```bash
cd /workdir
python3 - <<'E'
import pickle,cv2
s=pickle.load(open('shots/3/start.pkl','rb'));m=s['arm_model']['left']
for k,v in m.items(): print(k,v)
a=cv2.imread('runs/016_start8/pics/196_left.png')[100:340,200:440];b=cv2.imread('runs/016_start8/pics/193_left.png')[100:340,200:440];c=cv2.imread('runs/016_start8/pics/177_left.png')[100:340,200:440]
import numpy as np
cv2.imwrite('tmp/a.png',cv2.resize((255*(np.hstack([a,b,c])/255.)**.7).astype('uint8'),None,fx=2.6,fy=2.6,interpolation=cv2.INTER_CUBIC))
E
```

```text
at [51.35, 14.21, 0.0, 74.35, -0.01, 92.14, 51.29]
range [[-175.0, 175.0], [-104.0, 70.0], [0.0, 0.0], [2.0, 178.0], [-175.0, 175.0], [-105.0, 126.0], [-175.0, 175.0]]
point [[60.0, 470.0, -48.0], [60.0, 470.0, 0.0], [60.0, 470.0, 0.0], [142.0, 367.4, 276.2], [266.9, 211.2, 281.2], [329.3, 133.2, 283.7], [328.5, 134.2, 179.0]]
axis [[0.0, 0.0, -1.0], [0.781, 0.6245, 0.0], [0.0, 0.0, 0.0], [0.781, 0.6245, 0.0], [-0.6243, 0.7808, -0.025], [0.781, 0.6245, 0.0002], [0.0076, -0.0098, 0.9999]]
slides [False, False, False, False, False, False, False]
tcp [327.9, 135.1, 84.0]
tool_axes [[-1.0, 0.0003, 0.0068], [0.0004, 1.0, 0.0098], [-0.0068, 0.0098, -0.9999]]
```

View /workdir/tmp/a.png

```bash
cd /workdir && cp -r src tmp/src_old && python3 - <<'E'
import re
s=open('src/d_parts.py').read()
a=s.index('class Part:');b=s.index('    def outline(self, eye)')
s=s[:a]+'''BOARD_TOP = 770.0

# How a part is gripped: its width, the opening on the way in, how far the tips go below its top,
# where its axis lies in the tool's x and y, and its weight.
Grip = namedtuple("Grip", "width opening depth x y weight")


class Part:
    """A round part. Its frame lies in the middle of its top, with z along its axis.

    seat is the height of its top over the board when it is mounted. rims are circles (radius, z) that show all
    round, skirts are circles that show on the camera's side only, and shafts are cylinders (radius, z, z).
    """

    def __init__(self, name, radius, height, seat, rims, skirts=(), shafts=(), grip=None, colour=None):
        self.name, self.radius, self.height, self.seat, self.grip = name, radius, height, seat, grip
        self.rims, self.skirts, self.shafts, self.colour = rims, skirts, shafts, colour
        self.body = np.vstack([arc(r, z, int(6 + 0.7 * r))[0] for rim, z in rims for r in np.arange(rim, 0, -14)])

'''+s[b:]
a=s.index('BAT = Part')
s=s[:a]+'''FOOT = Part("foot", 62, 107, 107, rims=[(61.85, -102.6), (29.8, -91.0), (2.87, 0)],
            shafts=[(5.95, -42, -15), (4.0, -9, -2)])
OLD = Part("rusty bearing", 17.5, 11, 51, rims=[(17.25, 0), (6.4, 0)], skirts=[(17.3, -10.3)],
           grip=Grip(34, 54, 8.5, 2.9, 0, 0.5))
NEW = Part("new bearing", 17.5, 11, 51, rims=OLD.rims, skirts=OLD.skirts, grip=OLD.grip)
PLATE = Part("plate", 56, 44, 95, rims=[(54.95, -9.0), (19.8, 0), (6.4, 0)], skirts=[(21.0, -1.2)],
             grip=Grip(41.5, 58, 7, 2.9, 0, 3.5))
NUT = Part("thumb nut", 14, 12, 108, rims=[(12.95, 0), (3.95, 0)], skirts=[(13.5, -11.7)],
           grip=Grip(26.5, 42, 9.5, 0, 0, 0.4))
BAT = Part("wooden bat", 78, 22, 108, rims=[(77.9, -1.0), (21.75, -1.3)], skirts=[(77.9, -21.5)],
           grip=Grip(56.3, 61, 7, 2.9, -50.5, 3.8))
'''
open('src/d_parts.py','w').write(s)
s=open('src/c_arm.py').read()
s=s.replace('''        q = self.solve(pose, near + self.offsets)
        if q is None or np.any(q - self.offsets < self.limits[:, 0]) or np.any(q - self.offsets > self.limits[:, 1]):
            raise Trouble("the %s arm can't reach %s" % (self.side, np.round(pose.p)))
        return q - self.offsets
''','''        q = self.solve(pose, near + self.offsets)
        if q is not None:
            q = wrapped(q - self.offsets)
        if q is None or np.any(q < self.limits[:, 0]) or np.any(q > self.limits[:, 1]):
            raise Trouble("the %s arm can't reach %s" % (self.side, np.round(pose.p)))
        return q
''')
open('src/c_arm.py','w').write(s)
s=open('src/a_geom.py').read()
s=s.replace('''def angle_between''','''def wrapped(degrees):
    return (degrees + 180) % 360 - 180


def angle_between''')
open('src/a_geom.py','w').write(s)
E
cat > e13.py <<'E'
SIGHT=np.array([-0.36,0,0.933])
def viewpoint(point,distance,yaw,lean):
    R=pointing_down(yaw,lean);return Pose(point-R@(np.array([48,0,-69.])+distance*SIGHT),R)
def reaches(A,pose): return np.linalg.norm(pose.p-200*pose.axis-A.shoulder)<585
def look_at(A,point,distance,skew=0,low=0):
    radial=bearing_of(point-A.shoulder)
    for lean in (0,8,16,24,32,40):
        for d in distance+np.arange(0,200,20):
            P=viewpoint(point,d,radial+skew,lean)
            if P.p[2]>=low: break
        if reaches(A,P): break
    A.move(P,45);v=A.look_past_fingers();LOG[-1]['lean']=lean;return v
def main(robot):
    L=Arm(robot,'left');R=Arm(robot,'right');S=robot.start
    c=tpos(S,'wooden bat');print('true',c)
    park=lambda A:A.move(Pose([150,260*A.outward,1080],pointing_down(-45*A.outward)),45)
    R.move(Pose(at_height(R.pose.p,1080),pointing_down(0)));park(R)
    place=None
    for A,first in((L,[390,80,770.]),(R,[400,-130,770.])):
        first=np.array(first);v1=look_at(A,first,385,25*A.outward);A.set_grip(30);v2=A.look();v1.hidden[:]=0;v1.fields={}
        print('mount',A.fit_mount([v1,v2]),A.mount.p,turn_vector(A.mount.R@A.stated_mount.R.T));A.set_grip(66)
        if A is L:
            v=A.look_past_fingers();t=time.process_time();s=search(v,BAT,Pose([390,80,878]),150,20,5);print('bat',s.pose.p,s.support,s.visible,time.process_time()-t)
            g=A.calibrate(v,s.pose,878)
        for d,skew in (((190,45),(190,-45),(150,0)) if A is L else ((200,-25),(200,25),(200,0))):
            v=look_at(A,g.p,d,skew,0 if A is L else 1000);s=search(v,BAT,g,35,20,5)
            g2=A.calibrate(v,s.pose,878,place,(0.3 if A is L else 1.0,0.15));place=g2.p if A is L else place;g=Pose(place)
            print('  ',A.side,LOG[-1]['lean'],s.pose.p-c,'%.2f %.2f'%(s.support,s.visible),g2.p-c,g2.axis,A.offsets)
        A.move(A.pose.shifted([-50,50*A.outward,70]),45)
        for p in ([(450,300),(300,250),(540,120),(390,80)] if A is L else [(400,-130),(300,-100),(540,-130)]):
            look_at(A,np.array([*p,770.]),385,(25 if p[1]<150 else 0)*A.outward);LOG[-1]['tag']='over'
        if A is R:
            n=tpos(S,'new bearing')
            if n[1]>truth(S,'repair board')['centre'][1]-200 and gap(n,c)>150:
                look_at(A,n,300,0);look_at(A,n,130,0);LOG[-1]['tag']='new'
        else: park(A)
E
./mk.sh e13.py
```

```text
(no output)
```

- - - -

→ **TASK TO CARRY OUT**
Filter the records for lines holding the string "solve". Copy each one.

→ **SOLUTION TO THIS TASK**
s=s.replace('''        q = self.solve(pose, near + self.offsets)
''','''        q = self.solve(pose, near + self.offsets)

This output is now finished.